Ni siquiera me sirvió de ayuda sentarme a la mesa del comedor y poner por escrito aquellas preguntas en un bloc, aunque me permitió estudiar todo aquel material con mayor sosiego. Al final, dejé los cuadernos a un lado para ver si en el archivador había alguna cosa más. Un sobre contenía los documentos de inmigración y nacionalización de Ulrich, empezando por el permiso para desembarcar, fechado el 17 de junio de 1947, en Baltimore, con su hijo Paul Hoffman, nacido el 29 de marzo de 1941 en Viena. Paul había tachado aquello con una cruz y, al margen, había puesto Paul Radbuka, al que raptó en Inglaterra. En los documentos también constaba el nombre del barco holandés en el que habían llegado, un certificado de que Ulrich no era nazi, los permisos de residencia, con sus renovaciones a intervalos regulares, y los papeles de la obtención de la ciudadanía, otorgada en 1971. En ellos Paul había garabateado Criminal de guerra nazi: revocar y deportar por crímenes contra la humanidad. Por la televisión Paul había dicho que Ulrich quería un niño judío para conseguir entrar en los Estados Unidos, sin embargo allí, en los documentos, no había ninguna referencia a la religión de Paul ni a la de Ulrich.

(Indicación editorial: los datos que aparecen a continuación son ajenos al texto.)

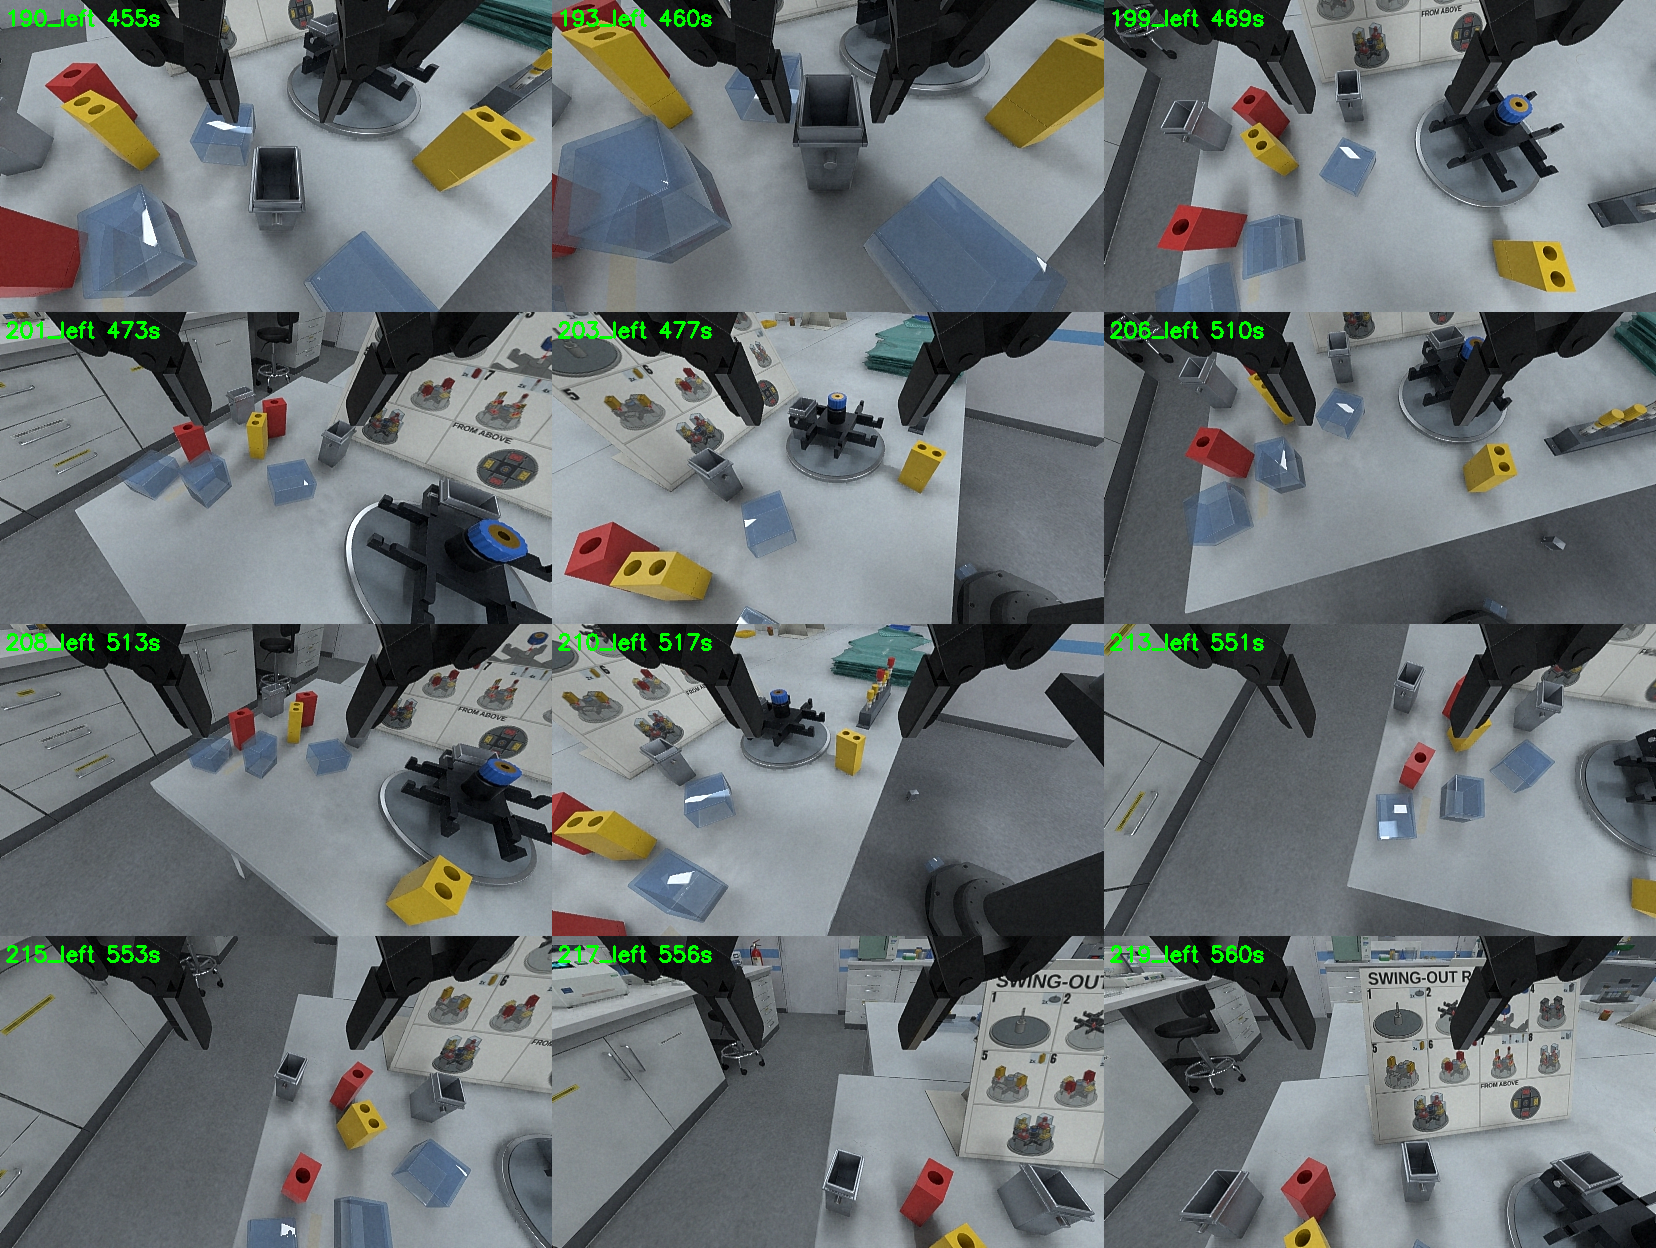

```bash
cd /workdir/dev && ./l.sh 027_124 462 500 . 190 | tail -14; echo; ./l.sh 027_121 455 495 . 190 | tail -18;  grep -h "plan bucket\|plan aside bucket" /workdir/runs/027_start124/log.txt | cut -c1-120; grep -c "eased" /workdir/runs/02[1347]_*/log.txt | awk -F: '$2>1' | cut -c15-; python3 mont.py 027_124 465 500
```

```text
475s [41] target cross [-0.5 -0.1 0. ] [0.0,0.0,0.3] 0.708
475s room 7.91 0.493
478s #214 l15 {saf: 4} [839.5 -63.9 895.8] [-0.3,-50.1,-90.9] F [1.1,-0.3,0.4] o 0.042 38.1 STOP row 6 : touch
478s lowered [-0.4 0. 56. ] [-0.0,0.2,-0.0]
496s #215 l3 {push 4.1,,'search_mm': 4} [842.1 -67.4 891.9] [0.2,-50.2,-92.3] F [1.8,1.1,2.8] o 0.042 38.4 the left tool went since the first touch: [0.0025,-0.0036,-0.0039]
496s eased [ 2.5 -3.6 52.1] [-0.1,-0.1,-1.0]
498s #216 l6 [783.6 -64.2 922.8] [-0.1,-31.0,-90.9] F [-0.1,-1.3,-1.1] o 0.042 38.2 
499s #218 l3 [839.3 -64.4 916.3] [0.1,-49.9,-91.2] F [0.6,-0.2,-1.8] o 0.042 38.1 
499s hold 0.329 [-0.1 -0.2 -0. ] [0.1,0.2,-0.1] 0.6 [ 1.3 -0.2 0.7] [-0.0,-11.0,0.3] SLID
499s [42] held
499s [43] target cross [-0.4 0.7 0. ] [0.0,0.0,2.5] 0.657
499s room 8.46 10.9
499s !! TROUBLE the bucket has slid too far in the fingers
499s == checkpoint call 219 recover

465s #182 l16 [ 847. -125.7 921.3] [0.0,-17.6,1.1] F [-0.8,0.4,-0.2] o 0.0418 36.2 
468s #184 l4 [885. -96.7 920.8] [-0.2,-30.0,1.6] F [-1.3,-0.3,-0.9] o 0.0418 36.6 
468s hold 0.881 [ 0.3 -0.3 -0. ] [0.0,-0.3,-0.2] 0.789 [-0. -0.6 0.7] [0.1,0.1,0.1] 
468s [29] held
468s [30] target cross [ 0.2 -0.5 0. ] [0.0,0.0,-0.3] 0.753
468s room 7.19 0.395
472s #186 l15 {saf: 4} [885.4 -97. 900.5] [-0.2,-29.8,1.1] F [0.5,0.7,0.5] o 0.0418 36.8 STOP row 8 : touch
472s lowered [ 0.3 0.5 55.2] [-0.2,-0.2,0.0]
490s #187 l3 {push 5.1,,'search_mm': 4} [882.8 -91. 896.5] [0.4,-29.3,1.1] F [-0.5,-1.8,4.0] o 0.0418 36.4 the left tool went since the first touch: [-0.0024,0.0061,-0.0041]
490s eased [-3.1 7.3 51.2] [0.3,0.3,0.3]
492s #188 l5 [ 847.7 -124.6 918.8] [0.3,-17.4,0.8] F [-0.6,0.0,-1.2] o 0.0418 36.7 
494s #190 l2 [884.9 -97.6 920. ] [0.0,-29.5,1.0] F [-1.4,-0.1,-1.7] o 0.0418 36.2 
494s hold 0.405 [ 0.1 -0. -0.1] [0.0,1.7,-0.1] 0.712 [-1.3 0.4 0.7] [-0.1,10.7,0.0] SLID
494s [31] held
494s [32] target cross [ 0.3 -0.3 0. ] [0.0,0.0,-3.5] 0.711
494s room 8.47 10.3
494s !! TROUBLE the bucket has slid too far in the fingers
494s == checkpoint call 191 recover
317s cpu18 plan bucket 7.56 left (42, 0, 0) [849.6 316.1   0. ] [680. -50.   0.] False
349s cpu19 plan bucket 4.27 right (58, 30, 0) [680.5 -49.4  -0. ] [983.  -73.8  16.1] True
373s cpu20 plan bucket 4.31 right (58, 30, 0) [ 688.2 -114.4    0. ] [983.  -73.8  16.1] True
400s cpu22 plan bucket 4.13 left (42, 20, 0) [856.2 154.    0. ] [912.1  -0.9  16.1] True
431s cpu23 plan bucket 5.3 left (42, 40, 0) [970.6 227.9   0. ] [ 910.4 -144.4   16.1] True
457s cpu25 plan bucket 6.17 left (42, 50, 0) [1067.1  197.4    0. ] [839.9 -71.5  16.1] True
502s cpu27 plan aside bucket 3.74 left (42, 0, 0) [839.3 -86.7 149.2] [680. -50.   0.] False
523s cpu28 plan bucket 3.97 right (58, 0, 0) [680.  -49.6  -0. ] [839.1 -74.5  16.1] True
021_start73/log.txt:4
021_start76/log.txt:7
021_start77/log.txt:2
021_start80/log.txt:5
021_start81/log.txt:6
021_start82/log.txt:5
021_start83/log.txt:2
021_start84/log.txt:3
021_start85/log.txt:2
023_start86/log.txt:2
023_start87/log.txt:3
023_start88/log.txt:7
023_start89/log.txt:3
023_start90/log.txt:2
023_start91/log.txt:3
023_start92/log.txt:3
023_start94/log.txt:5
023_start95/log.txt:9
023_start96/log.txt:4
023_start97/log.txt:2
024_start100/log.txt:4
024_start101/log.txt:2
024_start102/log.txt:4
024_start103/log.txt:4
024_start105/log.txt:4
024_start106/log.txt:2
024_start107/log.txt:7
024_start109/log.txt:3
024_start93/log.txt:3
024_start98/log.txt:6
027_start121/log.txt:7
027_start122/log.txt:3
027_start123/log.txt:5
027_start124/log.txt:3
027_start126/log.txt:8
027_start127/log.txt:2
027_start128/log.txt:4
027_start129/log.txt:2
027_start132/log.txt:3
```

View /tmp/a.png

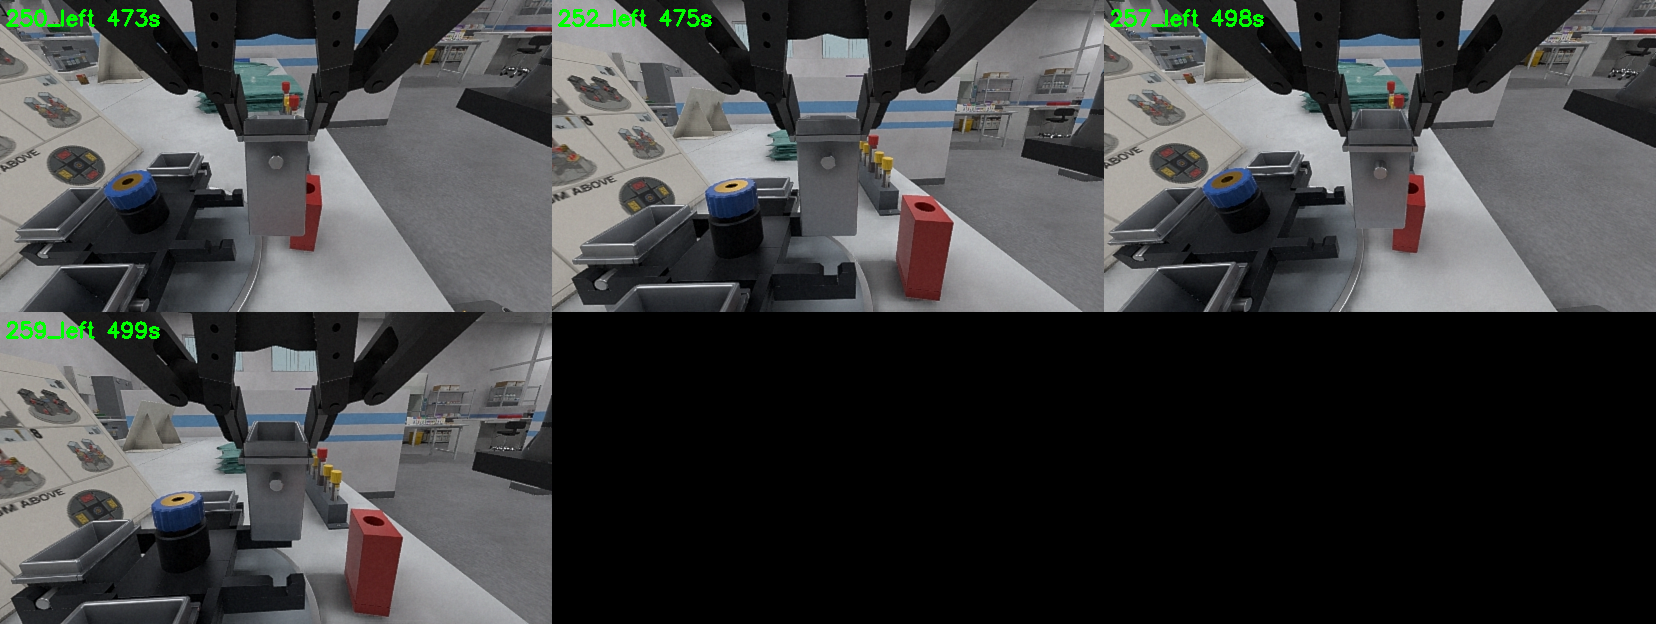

Mi cerebro trabajaría mejor si descansase un poco. El día se me había hecho muy largo después del trance de encontrarme a Paul herido y descubrir su desconcertante refugio. Pensé de nuevo en él como cuando era un niño, encerrado y aterrorizado dentro de aquel vestidor, y en su forma de venganza, tan débil como si todavía siguiese siendo un niño.